You know there’s a great deal of the Pharisee in all of us and by us I don’t mean occasional visitors or outsiders. They are most welcome but they should be warned, they are in great danger-from the rest of us.  For we have a tendency to be offended by the radical freedom offered by Jesus, to reject the new wine and retreat into the old wineskins. To put in the place of the gospel a heavy religious superstructure devoted to the worship of a pitiless god who demands endless sacrifice. This god will really make you suffer. The good news of Jesus is that there is no such god.

We are offended by the notion that God doesn’t fit into the scheme into which we think he ought to fit. We want to make burdens for ourselves and for others because freedom is just too much for us. The real good news comes quietly, kindly and slowly. Blessed are those says Jesus who can receive this and are not offended.

Jesus does not offend the foreign woman. She is prepared to risk being offended. She’s not trapped inside a system of religious and social obligation as the Pharisees are. She’s prepared to cross a boundary, speak out of turn, risk a snub all for a great reward. How many of us would be willing to do that. The prize is a blessing and the fulfillment of faith. The cost is the likelihood of hearing a word that takes us to the limit of what we can receive without offence.

Perhaps the message here is that we should all be a little bit bolder. Respond to those hard sayings. Give God a witty answer-express our faith in questions and arguments-not worry too much about the pieties.

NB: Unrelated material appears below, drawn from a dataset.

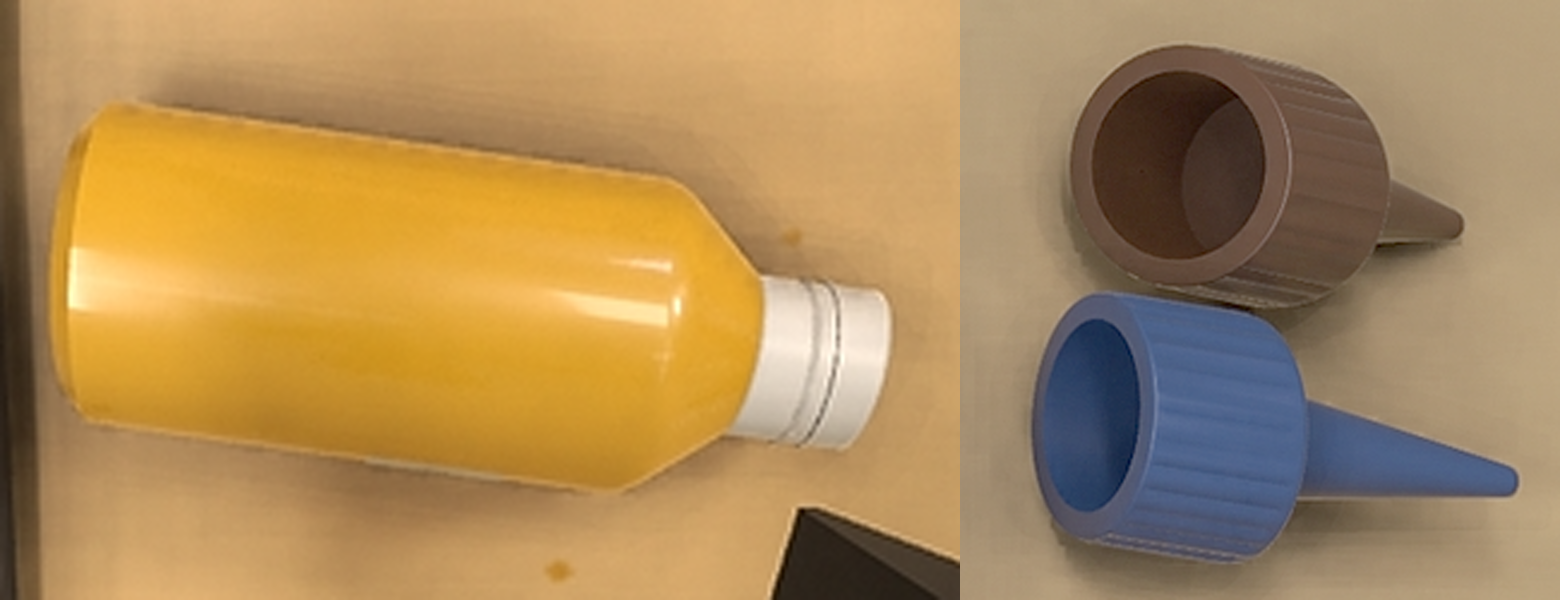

Kierkegaard, the Danish writer, was not afraid of giving offense-indeed he made a career of it. Once he said this. Take away from Christianity the possibility of offense – or take away from the forgiveness of sin the battle of an anguished conscience. Then lock the churches, the sooner the better or turn them into places of amusement which stand open all day long. Yes Christianity can and should give offence sometimes. Blessed are those who are not offended said Jesus.

Kierkegaard also wrote parables. Here’s one he didn’t write. A close encounter with the Kingdom of God is like a visit to the circus. We are fascinated by the clown’s performance and yet we fear that we may be selected as the object of his next trick. So as he approaches our ringside we look away.  What a lot we miss!

Blessed is he, says Jesus, who is not scandalised by me!